I haven’t had too much luck with godparents. In fact, there is only one I still talk to.

I remember introducing Rick to one of them shortly after we were married. The response was not “Hello, nice to meet you.” It was a cold, very pointed: “You must be Rick.” The homophobia became apparent very quickly. Even my parents recognized it because we talked about it afterward.

The truth is, the problem with most of my godparents, much like much of my family, is they never really took the time to know me. They have no idea the life I have lived, the responsibilities I have carried, the career I built, the losses I survived, or the work it took to become who I am.

One of them once said to me after I was offered a television interview for one of my books, “Your older brother is the best writer in this family. He should write books.” This judgment was based on a paper he wrote in a college English class that got an A and apparently still needed refrigerator validation well into his thirties.

By that point I had already written two bestselling books, one of which many people now consider a classic in the paranormal field.
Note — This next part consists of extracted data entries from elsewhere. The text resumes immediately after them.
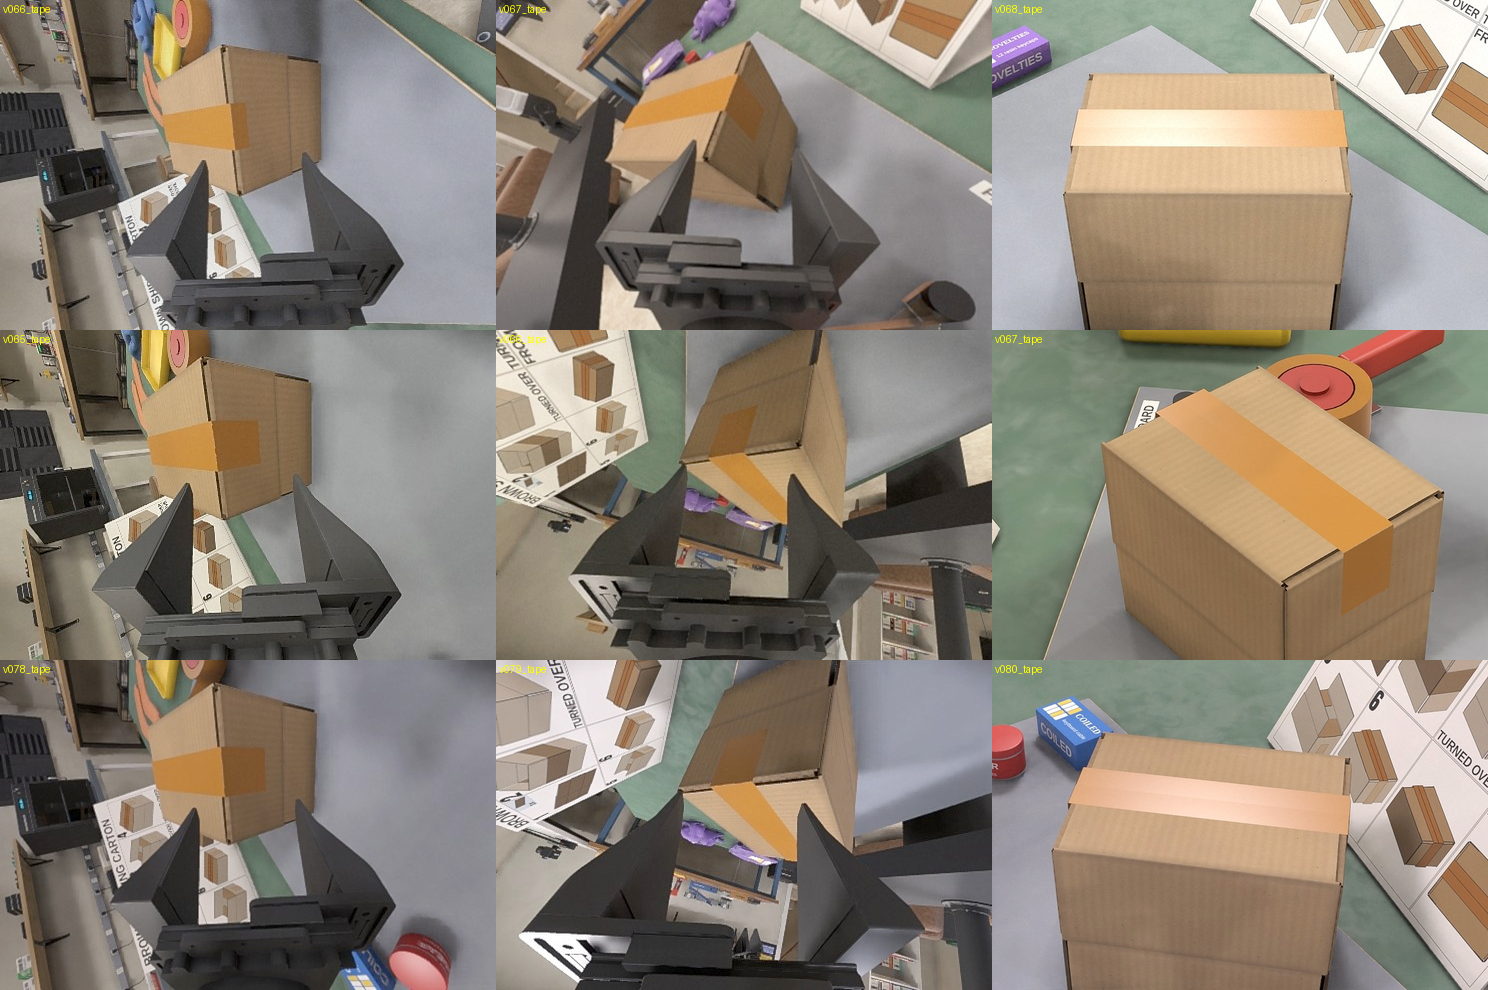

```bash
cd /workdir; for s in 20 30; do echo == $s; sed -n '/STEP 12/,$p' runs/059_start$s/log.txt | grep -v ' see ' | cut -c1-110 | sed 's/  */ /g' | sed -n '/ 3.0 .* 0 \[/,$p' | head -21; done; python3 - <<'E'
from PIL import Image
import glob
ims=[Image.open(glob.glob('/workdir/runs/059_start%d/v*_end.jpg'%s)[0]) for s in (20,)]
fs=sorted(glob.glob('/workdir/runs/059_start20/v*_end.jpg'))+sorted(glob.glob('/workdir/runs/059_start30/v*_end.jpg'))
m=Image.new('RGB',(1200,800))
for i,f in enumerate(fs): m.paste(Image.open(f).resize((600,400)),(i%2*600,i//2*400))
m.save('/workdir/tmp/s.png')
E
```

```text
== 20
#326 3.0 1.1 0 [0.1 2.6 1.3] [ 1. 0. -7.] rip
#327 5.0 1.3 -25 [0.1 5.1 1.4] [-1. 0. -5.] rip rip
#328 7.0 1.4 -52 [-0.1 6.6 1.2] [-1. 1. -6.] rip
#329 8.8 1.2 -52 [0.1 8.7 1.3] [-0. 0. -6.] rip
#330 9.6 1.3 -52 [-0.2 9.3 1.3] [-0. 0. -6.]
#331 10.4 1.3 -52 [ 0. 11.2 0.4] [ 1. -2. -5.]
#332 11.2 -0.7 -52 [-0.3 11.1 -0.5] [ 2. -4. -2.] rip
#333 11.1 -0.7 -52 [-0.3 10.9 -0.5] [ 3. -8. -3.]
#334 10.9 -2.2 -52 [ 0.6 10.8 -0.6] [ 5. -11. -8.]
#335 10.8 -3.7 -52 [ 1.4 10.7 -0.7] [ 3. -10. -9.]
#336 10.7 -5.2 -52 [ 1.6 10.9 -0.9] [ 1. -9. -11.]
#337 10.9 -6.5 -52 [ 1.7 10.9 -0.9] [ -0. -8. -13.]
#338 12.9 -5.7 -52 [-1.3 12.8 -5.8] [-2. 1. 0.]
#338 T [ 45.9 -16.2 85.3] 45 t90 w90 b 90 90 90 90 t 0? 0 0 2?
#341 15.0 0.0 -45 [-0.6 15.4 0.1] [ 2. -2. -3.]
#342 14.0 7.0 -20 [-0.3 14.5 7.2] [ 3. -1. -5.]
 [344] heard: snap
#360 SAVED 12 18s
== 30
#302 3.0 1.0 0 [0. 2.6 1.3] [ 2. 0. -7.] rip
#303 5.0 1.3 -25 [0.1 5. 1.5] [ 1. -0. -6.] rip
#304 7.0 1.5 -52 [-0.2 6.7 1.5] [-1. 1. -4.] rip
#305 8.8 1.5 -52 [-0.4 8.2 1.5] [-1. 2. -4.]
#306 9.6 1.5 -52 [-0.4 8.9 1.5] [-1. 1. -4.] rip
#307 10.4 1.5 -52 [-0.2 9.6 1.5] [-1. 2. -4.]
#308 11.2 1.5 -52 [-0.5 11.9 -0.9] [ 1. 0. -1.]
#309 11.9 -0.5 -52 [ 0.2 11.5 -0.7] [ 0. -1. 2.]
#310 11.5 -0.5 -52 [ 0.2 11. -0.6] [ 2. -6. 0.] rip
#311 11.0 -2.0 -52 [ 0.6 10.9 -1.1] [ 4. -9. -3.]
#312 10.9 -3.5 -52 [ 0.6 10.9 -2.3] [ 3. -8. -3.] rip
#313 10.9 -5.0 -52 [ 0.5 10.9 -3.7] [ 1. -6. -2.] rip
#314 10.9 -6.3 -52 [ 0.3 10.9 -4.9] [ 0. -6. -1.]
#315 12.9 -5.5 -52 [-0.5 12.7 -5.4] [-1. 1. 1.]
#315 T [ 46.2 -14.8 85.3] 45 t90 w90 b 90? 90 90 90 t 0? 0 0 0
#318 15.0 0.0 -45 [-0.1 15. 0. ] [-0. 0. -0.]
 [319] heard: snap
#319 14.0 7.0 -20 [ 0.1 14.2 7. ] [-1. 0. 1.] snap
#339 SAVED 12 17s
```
But sometimes, to certain people, accomplishments simply do not count the same once they decide who you are supposed to be. That realization stays with you.

I look back now and realize I spent years trying to be respectful, kind, and present for people who never truly saw me at all.

The definition of a godparent is not simply someone who stood beside a baptismal font for a photograph decades ago. It is someone who chooses to know you. Someone who sees you. Someone who protects, encourages, and loves you as you become who you are.

A godparent is supposed to help guide a child through life, not spend that life dismissing them, comparing them to others, or reducing their worth because they do not fit someone else’s expectations. Some people never even tried.

And when quiet homophobia enters the room, it becomes painfully clear that certain versions of you will never fully count in their eyes no matter what you achieve. That hurts. Of course it hurts.

But age teaches you something important. Titles do not create family. Love does. Respect does. Presence does.

The people who truly matter are the ones who show up honestly, without conditions attached to your humanity.

I still speak to one godmother because she chose relationship over judgment. The other two? Distance became peace. And sometimes peace is the healthiest thing you can give yourself.